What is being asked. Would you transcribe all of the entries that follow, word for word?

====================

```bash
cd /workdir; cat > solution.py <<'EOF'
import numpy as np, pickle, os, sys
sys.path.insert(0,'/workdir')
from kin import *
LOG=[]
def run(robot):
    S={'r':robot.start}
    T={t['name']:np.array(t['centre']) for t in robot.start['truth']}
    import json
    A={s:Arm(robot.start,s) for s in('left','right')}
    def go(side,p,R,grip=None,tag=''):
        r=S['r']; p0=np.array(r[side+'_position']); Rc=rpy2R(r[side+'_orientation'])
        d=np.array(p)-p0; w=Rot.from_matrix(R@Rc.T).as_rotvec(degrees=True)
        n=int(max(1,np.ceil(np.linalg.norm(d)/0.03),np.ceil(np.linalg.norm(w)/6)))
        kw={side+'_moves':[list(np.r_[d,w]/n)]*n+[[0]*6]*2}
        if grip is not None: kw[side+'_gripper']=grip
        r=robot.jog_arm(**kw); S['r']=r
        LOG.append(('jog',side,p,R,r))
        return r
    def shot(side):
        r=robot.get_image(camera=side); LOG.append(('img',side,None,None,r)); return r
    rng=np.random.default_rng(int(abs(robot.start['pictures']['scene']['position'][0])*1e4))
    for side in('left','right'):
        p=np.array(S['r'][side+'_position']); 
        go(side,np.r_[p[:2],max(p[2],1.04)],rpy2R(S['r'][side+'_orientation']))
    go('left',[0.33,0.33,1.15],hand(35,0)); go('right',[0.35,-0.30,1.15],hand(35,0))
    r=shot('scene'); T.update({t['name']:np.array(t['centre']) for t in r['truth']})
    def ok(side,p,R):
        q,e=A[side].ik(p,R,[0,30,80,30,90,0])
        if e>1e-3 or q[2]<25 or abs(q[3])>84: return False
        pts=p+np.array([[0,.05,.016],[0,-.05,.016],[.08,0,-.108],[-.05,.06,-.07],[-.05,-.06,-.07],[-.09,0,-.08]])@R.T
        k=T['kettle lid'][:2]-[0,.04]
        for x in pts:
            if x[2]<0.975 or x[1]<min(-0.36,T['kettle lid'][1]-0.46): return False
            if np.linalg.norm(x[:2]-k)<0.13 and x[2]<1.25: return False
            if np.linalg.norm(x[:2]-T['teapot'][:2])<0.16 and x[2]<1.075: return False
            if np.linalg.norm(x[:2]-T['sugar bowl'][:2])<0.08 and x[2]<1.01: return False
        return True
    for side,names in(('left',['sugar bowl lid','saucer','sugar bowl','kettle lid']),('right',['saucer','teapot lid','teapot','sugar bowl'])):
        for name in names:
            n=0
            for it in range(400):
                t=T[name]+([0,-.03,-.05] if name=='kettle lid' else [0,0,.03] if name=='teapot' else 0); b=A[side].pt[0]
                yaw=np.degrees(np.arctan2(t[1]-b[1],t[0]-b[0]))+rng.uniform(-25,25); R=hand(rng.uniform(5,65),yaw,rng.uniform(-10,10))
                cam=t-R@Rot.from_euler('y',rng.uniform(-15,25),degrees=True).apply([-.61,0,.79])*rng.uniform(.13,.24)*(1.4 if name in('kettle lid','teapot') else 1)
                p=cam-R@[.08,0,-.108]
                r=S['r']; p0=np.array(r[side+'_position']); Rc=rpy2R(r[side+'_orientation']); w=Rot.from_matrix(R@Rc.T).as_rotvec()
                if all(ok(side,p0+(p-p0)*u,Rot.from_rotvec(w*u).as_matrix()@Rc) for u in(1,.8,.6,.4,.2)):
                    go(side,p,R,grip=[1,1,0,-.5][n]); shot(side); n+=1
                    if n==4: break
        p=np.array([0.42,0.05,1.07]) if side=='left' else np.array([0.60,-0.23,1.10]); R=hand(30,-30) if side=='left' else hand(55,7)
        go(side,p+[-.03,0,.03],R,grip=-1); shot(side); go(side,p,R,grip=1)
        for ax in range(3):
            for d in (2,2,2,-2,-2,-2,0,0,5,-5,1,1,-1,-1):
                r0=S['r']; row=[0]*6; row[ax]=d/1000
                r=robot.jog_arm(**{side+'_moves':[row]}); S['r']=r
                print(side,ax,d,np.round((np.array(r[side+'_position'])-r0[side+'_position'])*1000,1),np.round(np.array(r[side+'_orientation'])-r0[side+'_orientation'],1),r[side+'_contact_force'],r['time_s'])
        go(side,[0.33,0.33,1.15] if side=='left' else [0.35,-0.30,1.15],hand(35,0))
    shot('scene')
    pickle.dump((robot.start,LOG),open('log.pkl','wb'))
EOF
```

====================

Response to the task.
```bash
cd /workdir; cat > solution.py <<'EOF'
import numpy as np, pickle, os, sys
sys.path.insert(0,'/workdir')
from kin import *
LOG=[]
def run(robot):
    S={'r':robot.start}
    T={t['name']:np.array(t['centre']) for t in robot.start['truth']}
    import json
    A={s:Arm(robot.start,s) for s in('left','right')}
    def go(side,p,R,grip=None,tag=''):
        r=S['r']; p0=np.array(r[side+'_position']); Rc=rpy2R(r[side+'_orientation'])
        d=np.array(p)-p0; w=Rot.from_matrix(R@Rc.T).as_rotvec(degrees=True)
        n=int(max(1,np.ceil(np.linalg.norm(d)/0.03),np.ceil(np.linalg.norm(w)/6)))
        kw={side+'_moves':[list(np.r_[d,w]/n)]*n+[[0]*6]*2}
        if grip is not None: kw[side+'_gripper']=grip
        r=robot.jog_arm(**kw); S['r']=r
        LOG.append(('jog',side,p,R,r))
        return r
    def shot(side):
        r=robot.get_image(camera=side); LOG.append(('img',side,None,None,r)); return r
    rng=np.random.default_rng(int(abs(robot.start['pictures']['scene']['position'][0])*1e4))
    for side in('left','right'):
        p=np.array(S['r'][side+'_position']); 
        go(side,np.r_[p[:2],max(p[2],1.04)],rpy2R(S['r'][side+'_orientation']))
    go('left',[0.33,0.33,1.15],hand(35,0)); go('right',[0.35,-0.30,1.15],hand(35,0))
    r=shot('scene'); T.update({t['name']:np.array(t['centre']) for t in r['truth']})
    def ok(side,p,R):
        q,e=A[side].ik(p,R,[0,30,80,30,90,0])
        if e>1e-3 or q[2]<25 or abs(q[3])>84: return False
        pts=p+np.array([[0,.05,.016],[0,-.05,.016],[.08,0,-.108],[-.05,.06,-.07],[-.05,-.06,-.07],[-.09,0,-.08]])@R.T
        k=T['kettle lid'][:2]-[0,.04]
        for x in pts:
            if x[2]<0.975 or x[1]<min(-0.36,T['kettle lid'][1]-0.46): return False
            if np.linalg.norm(x[:2]-k)<0.13 and x[2]<1.25: return False
            if np.linalg.norm(x[:2]-T['teapot'][:2])<0.16 and x[2]<1.075: return False
            if np.linalg.norm(x[:2]-T['sugar bowl'][:2])<0.08 and x[2]<1.01: return False
        return True
    for side,names in(('left',['sugar bowl lid','saucer','sugar bowl','kettle lid']),('right',['saucer','teapot lid','teapot','sugar bowl'])):
        for name in names:
            n=0
            for it in range(400):
                t=T[name]+([0,-.03,-.05] if name=='kettle lid' else [0,0,.03] if name=='teapot' else 0); b=A[side].pt[0]
                yaw=np.degrees(np.arctan2(t[1]-b[1],t[0]-b[0]))+rng.uniform(-25,25); R=hand(rng.uniform(5,65),yaw,rng.uniform(-10,10))
                cam=t-R@Rot.from_euler('y',rng.uniform(-15,25),degrees=True).apply([-.61,0,.79])*rng.uniform(.13,.24)*(1.4 if name in('kettle lid','teapot') else 1)
                p=cam-R@[.08,0,-.108]
                r=S['r']; p0=np.array(r[side+'_position']); Rc=rpy2R(r[side+'_orientation']); w=Rot.from_matrix(R@Rc.T).as_rotvec()
                if all(ok(side,p0+(p-p0)*u,Rot.from_rotvec(w*u).as_matrix()@Rc) for u in(1,.8,.6,.4,.2)):
                    go(side,p,R,grip=[1,1,0,-.5][n]); shot(side); n+=1
                    if n==4: break
        p=np.array([0.42,0.05,1.07]) if side=='left' else np.array([0.60,-0.23,1.10]); R=hand(30,-30) if side=='left' else hand(55,7)
        go(side,p+[-.03,0,.03],R,grip=-1); shot(side); go(side,p,R,grip=1)
        for ax in range(3):
            for d in (2,2,2,-2,-2,-2,0,0,5,-5,1,1,-1,-1):
                r0=S['r']; row=[0]*6; row[ax]=d/1000
                r=robot.jog_arm(**{side+'_moves':[row]}); S['r']=r
                print(side,ax,d,np.round((np.array(r[side+'_position'])-r0[side+'_position'])*1000,1),np.round(np.array(r[side+'_orientation'])-r0[side+'_orientation'],1),r[side+'_contact_force'],r['time_s'])
        go(side,[0.33,0.33,1.15] if side=='left' else [0.35,-0.30,1.15],hand(35,0))
    shot('scene')
    pickle.dump((robot.start,LOG),open('log.pkl','wb'))
EOF
```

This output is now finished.